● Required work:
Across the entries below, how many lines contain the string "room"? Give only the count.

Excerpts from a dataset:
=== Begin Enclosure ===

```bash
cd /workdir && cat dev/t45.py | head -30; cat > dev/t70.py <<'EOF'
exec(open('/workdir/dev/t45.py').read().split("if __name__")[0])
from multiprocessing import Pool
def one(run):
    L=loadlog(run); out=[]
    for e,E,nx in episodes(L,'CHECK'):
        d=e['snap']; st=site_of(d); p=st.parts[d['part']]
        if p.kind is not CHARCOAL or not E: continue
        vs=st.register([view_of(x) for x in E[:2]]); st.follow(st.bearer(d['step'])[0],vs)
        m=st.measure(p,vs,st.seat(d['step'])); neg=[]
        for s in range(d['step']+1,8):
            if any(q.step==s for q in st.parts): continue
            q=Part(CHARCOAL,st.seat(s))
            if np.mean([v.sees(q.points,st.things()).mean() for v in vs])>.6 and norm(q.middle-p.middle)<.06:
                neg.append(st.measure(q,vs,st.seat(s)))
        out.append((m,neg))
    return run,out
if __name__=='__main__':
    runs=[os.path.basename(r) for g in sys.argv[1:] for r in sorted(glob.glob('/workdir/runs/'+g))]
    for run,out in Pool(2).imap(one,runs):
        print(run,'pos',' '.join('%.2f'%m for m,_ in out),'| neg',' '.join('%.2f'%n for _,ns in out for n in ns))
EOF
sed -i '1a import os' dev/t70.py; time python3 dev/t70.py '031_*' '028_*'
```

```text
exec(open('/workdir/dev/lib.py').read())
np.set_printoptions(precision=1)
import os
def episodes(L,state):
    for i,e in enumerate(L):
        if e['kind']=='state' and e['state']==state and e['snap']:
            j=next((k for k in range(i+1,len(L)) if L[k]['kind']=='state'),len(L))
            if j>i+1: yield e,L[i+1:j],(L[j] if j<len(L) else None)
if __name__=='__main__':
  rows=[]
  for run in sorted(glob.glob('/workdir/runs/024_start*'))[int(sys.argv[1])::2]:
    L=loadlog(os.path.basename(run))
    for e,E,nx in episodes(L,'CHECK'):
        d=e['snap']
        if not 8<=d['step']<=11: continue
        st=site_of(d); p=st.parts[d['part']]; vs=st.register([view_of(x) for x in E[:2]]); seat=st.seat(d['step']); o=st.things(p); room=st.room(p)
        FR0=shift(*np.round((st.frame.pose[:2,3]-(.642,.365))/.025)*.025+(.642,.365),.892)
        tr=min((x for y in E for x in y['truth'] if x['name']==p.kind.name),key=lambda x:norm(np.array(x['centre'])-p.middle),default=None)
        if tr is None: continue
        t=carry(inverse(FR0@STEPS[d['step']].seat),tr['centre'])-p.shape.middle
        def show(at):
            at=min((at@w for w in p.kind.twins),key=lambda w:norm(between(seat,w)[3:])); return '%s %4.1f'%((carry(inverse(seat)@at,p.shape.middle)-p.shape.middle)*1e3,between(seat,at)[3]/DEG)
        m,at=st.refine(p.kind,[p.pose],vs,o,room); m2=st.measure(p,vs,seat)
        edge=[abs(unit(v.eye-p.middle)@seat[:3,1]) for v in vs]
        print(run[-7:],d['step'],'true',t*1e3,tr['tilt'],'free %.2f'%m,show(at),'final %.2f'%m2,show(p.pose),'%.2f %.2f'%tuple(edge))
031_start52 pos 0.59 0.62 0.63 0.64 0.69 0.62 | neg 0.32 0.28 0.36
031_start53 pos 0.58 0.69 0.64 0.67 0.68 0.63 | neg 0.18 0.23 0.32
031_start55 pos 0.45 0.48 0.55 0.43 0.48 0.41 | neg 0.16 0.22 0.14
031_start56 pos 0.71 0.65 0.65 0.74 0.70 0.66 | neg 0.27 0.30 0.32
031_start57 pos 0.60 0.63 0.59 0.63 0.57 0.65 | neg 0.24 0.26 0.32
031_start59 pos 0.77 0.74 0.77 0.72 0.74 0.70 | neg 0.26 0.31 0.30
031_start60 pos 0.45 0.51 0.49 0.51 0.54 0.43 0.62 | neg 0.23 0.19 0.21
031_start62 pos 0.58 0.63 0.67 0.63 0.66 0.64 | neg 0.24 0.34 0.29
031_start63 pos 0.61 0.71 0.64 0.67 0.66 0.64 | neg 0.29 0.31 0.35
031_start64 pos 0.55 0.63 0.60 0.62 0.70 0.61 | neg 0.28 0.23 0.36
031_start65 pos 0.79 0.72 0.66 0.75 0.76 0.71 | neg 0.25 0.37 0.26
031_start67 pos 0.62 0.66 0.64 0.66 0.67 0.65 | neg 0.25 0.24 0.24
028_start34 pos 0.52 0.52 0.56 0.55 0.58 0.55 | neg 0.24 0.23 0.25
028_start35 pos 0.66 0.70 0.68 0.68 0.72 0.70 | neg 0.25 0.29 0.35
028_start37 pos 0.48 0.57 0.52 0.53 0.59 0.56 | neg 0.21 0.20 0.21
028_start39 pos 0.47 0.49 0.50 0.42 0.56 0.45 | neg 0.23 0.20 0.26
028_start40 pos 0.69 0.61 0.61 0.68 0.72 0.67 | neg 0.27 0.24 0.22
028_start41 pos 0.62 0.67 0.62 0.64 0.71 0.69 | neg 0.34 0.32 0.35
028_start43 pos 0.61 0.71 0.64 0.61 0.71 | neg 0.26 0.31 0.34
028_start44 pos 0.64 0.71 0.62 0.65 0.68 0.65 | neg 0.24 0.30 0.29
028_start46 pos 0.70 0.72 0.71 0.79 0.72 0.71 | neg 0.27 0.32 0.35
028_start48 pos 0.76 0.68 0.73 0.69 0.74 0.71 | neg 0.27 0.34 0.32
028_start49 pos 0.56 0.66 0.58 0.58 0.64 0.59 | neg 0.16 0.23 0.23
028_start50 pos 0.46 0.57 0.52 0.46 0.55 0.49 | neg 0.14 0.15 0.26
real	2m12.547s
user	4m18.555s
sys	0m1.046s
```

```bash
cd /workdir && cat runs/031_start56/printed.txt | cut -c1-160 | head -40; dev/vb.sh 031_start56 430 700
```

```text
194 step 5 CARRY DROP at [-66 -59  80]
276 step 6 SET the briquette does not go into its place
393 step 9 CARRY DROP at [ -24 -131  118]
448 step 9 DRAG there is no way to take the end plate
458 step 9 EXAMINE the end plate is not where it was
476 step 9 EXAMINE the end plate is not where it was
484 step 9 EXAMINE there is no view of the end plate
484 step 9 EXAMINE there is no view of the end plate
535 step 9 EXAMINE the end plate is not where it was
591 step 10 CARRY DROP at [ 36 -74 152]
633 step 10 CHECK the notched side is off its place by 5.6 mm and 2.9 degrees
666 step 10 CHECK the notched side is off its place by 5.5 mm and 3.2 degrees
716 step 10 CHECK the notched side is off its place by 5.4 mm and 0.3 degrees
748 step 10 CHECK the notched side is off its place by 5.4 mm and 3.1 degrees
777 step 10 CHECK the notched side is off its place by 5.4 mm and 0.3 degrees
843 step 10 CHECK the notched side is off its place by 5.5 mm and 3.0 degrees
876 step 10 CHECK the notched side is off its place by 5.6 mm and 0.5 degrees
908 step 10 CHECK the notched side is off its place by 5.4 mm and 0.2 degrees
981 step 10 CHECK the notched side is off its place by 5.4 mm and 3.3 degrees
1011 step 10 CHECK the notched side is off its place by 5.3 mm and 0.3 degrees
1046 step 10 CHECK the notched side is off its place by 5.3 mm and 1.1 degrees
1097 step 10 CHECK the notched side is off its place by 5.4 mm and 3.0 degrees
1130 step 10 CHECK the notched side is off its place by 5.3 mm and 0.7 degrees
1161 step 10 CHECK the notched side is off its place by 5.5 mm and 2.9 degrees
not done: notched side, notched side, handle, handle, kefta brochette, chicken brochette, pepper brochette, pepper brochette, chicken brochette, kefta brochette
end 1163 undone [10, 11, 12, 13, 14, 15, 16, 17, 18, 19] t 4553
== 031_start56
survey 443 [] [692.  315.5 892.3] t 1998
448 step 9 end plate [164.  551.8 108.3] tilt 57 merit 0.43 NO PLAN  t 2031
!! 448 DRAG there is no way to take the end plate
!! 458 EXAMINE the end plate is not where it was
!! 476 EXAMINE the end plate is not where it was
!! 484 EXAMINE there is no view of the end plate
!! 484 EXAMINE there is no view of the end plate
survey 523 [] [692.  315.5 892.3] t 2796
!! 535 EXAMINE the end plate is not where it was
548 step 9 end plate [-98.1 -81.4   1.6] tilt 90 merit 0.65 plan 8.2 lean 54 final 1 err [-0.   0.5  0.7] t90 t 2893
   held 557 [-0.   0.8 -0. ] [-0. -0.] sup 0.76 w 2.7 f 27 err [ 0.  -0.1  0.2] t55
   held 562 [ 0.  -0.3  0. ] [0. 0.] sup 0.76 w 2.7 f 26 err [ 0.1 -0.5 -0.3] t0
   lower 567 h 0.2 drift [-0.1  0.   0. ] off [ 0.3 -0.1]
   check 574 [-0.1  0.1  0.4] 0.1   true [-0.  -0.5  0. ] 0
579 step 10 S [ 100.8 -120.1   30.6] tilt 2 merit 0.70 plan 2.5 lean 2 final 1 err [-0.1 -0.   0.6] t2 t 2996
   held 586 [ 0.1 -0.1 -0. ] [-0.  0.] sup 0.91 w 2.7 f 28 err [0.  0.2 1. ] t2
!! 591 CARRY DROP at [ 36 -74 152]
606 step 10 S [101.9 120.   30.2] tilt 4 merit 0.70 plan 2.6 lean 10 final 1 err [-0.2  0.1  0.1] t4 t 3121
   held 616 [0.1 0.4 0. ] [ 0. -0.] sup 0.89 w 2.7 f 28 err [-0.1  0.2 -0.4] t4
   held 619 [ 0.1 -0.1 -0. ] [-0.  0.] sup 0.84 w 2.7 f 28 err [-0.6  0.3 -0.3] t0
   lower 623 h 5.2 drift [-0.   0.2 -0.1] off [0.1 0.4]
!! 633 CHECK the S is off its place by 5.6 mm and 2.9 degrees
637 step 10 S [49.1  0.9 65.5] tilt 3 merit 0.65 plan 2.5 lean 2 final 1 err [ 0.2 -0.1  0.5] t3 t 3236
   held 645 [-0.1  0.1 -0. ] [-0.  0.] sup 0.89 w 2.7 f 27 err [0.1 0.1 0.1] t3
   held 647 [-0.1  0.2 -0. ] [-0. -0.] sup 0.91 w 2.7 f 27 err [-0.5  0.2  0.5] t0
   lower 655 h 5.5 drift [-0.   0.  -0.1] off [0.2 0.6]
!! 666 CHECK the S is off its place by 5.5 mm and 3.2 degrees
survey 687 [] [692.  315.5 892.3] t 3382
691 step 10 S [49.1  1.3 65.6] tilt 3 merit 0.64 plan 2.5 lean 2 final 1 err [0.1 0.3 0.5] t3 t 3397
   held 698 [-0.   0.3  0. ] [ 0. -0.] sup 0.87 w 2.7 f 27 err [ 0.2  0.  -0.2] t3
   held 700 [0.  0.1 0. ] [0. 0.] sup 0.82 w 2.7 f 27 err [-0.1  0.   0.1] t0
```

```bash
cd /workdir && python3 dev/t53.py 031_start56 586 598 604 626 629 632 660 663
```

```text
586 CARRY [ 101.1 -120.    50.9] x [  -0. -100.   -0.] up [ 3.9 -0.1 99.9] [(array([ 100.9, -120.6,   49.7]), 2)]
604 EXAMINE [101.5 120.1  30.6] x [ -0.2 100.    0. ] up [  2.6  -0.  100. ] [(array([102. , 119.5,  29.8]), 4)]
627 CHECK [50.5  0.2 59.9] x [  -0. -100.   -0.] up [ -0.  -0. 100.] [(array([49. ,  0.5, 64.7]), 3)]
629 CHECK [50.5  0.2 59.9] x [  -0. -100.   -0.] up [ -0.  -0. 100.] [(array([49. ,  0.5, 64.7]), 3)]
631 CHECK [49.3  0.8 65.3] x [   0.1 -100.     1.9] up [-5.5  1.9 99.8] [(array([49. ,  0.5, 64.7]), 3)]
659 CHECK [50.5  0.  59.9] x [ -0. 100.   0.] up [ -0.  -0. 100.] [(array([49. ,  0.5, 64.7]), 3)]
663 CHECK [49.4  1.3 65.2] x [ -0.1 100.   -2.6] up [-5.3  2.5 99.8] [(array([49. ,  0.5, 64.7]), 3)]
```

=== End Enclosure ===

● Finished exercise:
2